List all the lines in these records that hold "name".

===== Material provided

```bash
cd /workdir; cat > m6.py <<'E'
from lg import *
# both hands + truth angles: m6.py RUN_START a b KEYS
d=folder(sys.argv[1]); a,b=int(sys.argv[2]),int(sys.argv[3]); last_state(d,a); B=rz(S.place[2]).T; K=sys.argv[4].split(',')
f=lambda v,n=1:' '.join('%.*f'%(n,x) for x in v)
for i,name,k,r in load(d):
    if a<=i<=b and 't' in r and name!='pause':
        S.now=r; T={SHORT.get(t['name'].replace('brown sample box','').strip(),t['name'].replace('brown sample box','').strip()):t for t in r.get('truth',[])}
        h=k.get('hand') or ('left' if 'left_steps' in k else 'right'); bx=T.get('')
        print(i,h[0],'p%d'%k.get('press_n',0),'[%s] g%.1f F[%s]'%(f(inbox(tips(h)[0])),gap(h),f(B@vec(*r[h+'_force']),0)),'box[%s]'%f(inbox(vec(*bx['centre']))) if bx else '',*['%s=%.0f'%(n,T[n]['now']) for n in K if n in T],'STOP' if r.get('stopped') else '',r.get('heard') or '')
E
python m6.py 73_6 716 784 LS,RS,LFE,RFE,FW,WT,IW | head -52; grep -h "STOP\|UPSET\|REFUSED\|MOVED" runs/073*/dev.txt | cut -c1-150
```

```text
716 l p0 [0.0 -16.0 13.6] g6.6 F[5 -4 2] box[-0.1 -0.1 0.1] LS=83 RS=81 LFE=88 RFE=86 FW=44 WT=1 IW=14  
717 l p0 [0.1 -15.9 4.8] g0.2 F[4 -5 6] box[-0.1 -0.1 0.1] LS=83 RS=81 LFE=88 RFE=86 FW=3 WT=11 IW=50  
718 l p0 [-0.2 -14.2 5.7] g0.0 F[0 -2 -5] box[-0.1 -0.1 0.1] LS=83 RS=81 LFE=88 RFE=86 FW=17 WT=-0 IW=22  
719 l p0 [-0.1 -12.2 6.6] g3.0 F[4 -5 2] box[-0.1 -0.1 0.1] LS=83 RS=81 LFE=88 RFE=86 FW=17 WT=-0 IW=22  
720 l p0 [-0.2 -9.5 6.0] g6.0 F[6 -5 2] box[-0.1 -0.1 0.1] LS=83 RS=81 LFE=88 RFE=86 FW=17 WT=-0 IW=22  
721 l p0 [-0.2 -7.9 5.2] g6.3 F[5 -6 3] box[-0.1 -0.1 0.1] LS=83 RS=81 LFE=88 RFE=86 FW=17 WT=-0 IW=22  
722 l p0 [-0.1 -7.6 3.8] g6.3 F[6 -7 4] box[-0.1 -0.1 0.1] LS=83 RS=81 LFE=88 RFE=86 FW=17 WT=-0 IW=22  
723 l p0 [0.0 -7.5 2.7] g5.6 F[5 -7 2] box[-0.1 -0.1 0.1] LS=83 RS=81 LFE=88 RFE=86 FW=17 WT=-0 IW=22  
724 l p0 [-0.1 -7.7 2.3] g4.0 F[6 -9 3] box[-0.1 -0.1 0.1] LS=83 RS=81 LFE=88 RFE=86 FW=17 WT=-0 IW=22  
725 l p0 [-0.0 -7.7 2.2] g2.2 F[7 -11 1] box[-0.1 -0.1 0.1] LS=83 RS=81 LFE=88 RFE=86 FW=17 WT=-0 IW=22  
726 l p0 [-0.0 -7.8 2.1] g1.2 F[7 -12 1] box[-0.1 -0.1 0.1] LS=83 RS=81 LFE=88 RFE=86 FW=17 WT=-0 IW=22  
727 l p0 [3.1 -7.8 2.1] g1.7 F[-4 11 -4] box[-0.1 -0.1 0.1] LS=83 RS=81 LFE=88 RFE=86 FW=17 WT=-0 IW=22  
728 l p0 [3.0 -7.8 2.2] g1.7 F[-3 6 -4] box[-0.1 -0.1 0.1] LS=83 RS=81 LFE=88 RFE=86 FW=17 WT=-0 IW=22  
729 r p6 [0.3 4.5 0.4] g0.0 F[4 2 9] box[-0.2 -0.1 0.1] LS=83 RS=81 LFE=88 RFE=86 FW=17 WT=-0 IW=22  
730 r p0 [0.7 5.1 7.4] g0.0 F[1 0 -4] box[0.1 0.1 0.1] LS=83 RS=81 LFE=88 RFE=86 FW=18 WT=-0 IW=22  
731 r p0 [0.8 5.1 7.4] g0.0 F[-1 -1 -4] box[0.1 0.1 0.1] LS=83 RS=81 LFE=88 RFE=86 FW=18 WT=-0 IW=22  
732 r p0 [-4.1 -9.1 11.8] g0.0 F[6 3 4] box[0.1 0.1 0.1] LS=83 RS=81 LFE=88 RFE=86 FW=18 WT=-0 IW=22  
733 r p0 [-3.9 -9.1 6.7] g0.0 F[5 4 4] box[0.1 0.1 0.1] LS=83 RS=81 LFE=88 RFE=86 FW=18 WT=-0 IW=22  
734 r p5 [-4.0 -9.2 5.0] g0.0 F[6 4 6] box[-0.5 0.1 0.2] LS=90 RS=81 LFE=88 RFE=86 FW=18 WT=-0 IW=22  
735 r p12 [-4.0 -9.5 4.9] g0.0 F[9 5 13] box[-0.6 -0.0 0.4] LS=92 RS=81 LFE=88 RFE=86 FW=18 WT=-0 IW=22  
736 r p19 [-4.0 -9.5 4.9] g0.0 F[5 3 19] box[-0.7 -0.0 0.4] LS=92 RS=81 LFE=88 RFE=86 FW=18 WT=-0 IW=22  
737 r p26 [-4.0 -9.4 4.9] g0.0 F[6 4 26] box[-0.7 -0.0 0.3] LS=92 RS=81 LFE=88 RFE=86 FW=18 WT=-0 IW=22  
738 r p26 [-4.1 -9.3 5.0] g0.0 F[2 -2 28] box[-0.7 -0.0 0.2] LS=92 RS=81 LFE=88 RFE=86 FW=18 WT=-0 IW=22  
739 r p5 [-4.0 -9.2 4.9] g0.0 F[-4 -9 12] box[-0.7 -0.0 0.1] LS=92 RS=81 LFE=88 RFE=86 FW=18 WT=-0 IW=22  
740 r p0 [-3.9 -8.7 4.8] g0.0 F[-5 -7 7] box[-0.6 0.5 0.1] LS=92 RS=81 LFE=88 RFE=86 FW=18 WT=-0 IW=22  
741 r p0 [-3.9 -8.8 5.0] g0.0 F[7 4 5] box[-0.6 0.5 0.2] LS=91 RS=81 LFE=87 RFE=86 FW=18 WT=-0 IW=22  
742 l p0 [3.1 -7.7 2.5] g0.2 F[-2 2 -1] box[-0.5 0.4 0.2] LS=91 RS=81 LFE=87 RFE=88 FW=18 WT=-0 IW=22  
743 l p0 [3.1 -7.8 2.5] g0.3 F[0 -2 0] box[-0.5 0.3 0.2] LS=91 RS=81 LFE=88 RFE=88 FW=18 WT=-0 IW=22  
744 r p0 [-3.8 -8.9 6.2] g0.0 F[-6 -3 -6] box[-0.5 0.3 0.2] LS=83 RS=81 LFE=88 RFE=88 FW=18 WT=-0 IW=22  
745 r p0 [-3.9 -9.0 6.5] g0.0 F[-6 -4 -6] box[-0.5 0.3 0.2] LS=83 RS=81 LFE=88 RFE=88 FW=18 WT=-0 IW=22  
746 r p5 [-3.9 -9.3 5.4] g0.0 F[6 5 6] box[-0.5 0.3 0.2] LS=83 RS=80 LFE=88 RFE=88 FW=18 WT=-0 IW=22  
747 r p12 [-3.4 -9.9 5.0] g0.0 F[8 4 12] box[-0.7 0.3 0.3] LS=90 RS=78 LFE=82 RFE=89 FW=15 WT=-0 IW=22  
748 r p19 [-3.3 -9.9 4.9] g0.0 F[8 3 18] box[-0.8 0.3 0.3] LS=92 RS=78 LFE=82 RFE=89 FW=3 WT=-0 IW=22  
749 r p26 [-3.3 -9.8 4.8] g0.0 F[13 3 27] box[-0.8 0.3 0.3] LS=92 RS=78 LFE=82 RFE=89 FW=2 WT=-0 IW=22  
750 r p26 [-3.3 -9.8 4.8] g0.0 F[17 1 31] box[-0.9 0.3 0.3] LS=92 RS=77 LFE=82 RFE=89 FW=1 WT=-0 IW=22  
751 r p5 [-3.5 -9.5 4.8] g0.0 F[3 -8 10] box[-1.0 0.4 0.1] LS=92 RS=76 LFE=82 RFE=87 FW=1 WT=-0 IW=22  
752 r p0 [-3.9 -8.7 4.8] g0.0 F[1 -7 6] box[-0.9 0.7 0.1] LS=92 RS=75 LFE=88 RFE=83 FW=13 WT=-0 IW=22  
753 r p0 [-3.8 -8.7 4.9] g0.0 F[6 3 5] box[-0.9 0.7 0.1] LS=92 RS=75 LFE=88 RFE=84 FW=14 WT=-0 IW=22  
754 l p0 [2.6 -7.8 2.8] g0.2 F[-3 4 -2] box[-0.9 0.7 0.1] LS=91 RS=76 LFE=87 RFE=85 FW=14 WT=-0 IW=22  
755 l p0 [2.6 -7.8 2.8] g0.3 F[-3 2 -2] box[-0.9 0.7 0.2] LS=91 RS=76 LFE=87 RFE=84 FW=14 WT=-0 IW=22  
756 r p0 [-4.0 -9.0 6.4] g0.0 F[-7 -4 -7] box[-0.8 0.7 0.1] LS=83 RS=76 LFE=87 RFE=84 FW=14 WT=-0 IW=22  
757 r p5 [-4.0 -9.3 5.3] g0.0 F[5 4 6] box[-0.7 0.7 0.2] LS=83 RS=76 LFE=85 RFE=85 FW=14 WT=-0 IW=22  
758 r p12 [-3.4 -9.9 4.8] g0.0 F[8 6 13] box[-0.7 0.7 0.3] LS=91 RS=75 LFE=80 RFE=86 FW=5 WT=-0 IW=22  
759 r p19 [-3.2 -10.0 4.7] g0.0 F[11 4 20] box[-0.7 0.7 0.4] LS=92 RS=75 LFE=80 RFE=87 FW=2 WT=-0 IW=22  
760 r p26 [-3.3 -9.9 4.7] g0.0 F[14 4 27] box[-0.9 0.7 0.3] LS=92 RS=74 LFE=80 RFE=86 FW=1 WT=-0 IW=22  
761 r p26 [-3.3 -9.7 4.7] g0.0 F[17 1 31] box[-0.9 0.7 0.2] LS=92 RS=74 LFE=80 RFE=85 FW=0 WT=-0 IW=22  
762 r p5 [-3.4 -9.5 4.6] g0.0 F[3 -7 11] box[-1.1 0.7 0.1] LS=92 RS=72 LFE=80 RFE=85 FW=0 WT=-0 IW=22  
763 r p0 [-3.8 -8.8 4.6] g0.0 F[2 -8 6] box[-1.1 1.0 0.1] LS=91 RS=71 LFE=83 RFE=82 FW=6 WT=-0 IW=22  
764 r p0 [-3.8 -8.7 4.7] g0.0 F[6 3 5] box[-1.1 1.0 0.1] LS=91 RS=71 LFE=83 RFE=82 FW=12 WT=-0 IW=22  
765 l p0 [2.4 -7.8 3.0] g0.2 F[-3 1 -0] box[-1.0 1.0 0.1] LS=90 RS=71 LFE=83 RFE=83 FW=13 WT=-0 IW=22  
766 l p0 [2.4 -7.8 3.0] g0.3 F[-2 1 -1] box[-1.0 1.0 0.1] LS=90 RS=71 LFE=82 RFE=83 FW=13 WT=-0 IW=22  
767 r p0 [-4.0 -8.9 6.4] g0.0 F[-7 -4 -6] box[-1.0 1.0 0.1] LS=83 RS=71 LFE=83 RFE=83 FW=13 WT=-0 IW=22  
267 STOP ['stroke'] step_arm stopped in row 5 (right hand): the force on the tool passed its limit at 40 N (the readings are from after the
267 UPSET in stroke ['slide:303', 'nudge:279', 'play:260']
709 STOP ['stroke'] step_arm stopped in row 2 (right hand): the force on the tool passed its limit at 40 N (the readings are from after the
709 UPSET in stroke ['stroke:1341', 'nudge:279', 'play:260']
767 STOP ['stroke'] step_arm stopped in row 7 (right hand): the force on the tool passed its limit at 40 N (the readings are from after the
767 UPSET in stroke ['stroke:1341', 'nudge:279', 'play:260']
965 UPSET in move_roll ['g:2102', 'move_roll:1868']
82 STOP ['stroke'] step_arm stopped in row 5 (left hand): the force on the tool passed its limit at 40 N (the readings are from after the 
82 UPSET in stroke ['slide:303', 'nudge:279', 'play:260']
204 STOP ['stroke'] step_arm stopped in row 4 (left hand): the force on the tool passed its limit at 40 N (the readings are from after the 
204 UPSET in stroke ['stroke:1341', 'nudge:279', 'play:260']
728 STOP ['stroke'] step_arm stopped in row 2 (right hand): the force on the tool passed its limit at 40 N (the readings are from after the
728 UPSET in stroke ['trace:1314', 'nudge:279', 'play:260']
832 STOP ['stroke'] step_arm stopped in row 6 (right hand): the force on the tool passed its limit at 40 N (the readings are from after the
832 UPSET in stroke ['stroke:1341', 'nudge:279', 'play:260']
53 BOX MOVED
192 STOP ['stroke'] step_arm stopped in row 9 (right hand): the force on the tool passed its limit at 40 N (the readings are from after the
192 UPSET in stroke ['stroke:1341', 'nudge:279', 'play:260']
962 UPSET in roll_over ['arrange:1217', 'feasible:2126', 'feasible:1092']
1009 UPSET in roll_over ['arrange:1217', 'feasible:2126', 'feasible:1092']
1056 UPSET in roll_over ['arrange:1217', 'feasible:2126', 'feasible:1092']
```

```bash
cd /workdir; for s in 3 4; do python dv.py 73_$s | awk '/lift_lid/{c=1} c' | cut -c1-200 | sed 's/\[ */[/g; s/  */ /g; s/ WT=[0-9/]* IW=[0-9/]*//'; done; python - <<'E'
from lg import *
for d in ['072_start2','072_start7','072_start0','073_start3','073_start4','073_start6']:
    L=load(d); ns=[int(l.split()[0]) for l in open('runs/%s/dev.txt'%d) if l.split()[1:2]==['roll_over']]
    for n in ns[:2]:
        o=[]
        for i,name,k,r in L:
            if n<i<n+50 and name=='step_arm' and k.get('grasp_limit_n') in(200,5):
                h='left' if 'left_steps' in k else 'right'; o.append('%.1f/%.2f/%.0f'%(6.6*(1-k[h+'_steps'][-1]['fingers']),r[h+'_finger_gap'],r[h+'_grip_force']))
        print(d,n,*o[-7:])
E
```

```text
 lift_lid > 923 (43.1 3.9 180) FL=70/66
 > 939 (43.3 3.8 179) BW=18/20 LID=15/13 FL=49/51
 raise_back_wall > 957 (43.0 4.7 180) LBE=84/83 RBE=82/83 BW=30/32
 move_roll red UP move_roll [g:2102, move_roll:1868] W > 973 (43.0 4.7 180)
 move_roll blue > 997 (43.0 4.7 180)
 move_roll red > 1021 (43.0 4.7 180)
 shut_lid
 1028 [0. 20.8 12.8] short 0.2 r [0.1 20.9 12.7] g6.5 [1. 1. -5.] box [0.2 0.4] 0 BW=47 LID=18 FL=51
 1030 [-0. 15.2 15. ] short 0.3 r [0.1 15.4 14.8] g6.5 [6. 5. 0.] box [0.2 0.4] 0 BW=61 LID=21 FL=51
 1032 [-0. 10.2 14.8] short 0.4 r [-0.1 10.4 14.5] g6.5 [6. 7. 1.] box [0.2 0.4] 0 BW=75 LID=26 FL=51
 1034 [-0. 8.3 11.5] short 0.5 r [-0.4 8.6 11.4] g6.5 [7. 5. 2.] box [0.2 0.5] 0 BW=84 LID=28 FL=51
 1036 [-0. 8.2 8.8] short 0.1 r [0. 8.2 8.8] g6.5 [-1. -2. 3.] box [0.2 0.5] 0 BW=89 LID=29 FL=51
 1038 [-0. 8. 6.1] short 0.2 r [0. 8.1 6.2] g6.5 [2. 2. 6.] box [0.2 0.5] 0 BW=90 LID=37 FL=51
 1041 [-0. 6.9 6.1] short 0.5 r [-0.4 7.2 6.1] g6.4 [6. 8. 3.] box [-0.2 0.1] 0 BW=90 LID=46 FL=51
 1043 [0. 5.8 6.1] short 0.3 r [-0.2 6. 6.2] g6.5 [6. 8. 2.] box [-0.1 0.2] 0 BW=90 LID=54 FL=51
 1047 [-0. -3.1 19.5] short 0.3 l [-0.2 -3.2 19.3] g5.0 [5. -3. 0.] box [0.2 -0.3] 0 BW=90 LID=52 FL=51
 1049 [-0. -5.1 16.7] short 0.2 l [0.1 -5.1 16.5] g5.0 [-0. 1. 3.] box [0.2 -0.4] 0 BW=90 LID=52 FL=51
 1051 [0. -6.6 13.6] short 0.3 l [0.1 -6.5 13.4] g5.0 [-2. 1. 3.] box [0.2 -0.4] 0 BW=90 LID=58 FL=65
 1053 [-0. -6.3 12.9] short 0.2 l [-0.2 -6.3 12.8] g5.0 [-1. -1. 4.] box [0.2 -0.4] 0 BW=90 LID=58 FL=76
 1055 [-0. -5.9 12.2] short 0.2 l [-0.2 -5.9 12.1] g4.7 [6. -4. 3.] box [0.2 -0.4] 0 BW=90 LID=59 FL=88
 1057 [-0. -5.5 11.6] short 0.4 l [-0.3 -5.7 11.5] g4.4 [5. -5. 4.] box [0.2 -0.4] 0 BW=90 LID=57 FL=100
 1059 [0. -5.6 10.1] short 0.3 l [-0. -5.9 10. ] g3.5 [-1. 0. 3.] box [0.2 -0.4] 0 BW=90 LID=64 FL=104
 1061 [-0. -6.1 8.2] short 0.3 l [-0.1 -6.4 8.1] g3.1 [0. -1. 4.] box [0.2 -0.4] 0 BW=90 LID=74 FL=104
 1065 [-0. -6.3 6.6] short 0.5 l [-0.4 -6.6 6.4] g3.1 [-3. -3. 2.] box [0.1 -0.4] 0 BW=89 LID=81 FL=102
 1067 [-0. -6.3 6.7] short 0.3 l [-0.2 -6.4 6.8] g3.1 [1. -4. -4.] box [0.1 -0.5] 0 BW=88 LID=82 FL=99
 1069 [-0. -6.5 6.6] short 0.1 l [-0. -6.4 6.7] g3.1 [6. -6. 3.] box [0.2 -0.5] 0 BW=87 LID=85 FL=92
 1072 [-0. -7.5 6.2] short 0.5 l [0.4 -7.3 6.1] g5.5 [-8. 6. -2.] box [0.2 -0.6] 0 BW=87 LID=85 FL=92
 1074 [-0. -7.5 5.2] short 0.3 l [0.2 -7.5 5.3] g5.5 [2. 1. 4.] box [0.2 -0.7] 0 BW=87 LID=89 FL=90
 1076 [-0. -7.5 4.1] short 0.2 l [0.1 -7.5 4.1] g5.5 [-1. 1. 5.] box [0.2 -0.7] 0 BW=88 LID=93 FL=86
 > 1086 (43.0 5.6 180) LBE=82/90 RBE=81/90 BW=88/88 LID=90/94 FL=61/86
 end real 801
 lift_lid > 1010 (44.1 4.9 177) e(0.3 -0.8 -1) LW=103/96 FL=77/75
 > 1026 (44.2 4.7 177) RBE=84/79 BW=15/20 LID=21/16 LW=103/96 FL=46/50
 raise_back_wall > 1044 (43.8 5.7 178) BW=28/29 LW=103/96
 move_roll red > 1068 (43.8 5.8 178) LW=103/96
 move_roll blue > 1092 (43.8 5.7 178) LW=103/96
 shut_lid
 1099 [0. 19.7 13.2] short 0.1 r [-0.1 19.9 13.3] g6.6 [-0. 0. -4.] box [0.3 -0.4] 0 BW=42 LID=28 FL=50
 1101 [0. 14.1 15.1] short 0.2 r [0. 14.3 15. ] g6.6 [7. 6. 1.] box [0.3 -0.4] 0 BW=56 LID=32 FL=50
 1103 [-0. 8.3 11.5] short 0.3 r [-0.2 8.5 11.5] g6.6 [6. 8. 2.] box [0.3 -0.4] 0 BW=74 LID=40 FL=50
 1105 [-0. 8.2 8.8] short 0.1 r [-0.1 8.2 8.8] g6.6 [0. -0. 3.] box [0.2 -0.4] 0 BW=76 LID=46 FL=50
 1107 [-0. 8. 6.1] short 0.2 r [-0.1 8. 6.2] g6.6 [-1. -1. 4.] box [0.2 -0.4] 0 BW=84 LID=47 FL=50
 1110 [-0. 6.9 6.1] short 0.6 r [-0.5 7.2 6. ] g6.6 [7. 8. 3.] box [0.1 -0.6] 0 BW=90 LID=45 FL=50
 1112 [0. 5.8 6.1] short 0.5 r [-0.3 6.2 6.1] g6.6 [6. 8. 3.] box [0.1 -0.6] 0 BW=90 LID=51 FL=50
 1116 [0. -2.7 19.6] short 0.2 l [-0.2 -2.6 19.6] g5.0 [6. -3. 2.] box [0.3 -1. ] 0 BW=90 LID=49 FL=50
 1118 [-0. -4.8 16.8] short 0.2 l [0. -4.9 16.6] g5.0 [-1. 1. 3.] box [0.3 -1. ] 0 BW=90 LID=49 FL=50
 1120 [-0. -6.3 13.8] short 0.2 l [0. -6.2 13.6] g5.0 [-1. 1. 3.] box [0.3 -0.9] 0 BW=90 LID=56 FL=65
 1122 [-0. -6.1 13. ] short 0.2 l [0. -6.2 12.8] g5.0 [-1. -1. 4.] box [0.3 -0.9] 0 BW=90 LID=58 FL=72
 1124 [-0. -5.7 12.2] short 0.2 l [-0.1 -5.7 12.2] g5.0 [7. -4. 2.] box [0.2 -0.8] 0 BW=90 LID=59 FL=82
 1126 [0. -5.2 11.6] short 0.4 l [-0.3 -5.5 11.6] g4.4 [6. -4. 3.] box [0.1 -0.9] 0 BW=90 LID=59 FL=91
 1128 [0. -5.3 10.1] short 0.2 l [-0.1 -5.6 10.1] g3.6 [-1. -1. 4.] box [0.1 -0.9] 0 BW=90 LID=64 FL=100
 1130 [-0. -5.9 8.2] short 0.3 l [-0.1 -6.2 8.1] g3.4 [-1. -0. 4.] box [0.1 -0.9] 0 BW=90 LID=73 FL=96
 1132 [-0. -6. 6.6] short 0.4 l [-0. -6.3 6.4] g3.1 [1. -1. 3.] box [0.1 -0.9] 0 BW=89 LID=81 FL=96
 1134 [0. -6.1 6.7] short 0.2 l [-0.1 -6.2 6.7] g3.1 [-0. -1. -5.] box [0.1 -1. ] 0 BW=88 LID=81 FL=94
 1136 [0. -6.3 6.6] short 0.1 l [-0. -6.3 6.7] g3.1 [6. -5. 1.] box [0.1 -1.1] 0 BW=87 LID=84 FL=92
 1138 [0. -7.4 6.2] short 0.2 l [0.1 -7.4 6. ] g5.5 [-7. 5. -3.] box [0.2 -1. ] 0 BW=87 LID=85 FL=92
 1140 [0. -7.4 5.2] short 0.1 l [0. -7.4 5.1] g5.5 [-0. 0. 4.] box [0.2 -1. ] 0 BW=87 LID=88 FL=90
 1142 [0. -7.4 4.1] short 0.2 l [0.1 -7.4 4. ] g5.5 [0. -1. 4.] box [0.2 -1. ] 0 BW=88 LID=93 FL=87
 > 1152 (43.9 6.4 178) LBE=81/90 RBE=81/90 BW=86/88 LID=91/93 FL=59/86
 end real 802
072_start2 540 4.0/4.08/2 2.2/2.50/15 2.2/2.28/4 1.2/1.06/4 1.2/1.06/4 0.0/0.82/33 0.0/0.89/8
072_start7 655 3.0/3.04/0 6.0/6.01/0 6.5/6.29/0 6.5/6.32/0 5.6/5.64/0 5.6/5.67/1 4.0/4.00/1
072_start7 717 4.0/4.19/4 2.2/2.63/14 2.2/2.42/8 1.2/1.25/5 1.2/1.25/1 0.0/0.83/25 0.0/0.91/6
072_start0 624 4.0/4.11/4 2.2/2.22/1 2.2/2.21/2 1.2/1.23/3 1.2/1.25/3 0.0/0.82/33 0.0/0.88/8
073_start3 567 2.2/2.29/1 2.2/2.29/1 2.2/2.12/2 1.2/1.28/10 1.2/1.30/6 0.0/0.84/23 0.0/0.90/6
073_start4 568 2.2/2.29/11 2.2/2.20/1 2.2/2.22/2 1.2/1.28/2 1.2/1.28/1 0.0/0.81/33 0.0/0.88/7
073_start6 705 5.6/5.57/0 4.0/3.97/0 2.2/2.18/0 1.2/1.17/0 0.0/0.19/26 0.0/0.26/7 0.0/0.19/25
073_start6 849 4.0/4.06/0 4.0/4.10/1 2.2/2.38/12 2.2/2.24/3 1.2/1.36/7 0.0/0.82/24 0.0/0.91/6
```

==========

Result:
for i,name,k,r in load(d):
    if a<=i<=b and 't' in r and name!='pause':
        S.now=r; T={SHORT.get(t['name'].replace('brown sample box','').strip(),t['name'].replace('brown sample box','').strip()):t for t in r.get('truth',[])}
        for i,name,k,r in L:
            if n<i<n+50 and name=='step_arm' and k.get('grasp_limit_n') in(200,5):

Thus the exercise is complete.